Surprise drop in inflation likely to trigger further interest rate cuts, experts predict

Mexico’s headline inflation slowed for the third consecutive fortnight, according to the national statistics agency INEGI, falling back within the central bank’s target range.

Inflation declined in the first half of July, marked by lower costs for various agricultural products, such as lemons and avocados, giving rise to expectations that the central bank (Banxico) will continue to cut interest rates.

Mexico's central bank (Banxico) headquarters, an ornate beige building
Headline inflation declined more than expected in early July, bringing it back within the central bank’s target range. (Shutterstock)

Annualized inflation surprised to the downside in the first half of July, slowing from 4.13% to 3.55%, below the market consensus of 3.61%. Consumer prices rose 0.15% compared to the previous two weeks, also below expectations of a 0.27% increase.

President Claudia Sheinbaum celebrated the news, saying during her Thursday morning press conference that the slowdown in inflation “indicates that [Banxico] has room to keep cutting interest rates.”

Citing INEGI data, Sheinbaum said the rise in inflation in previous months was primarily due to the increase in the prices of beef, pork, and chicken, whose costs have begun to normalize.

Among the products with the highest price increases during the first two weeks of July were nopales, up 14.44%; air transport, up 11.25% and lettuce and cabbage, up 8.71%.

In the other column, grapes showed an 11.96% decrease in price; papayas fell 5.86% and lemons fell 5.73%.

Banxico, which targets an inflation rate of 3% plus or minus one percentage point, lowered its benchmark interest rate by 50 basis points in June — its fourth straight cut of that magnitude.

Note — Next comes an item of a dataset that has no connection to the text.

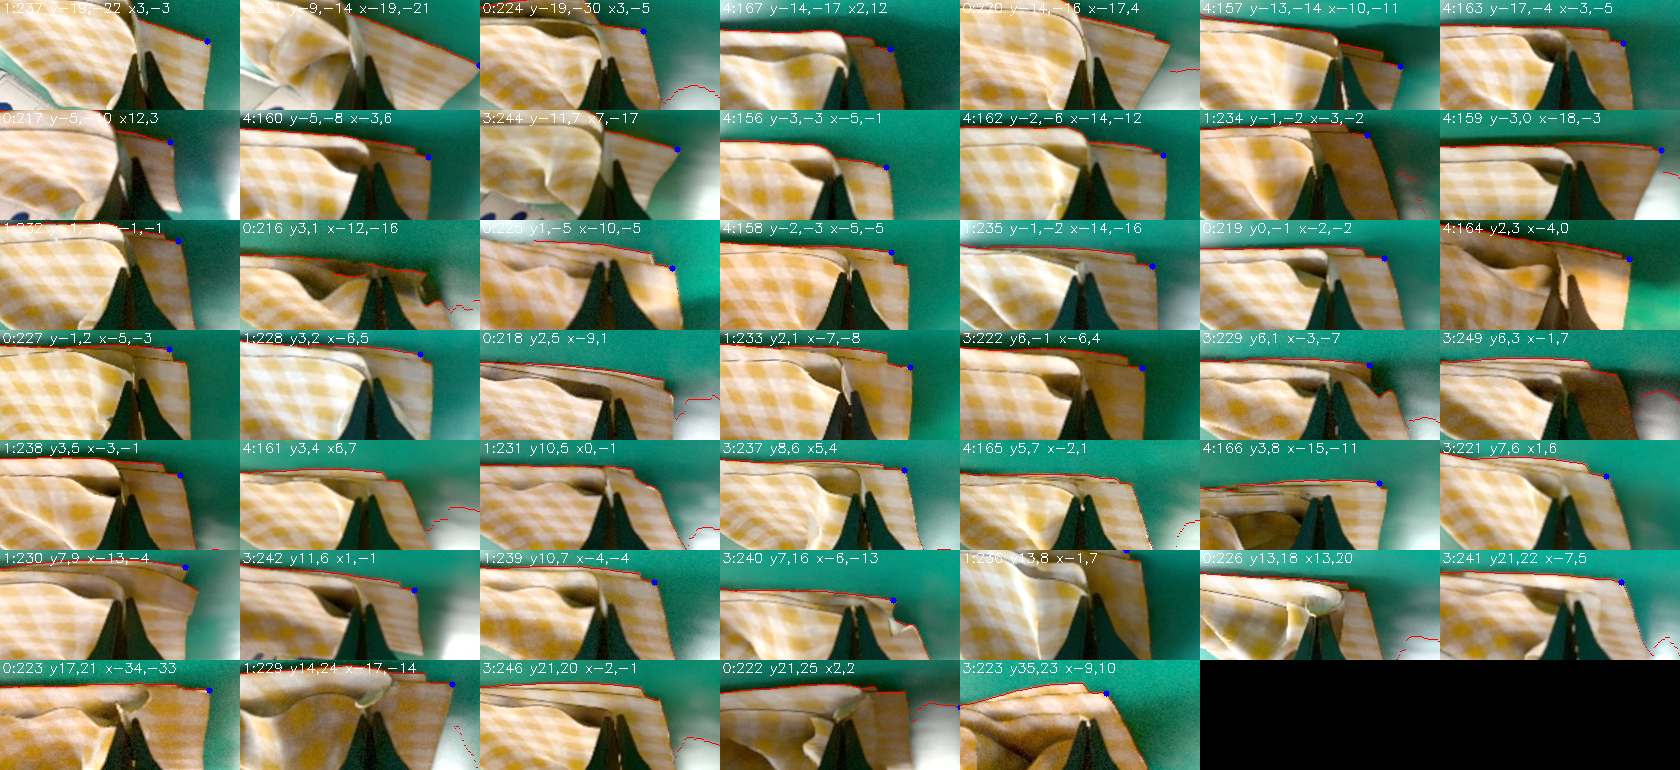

This reduced the policy rate in Latin America’s second-largest economy to 8.0%, the lowest since August 2022.

Brokerage Monex said the data surprised the market as inflation reached its lowest level during the first fortnight of July in a decade. Still, core inflation continues to present challenges.

The closely watched core price index, which measures inflation excluding volatile items like food and energy prices, climbed 0.15% in early July, compared with 0.22% a month earlier.

The year-to-year core component came in at 4.25%, easing from 4.28% and below expectations (4.31%). Within the core index, goods “registered upward pressure,” according to a Scotiabank report, “rising from 3.97% to 4.01%, while services decelerated from 4.63% to 4.49%.”

At the same time, the non-core rate declined from 3.43% to 1.24%, fueled by a sharp decline in fruit and vegetable prices (down 12.24%). This abrupt drop offset a 10.70% increase in livestock products.

In its statement from the June 27 meeting, Banxico said it expects to slow the pace of interest rate cuts. Monex analysts concurred, writing in a report that “Given the stubbornness of core inflation, we expect Banxico to reduce the scale of its cuts.”

Monex and Scotiabank project that the central bank will vote for a 25 basis point rate cut at its Aug. 7 meeting, lowering the benchmark interest rate to 7.75%.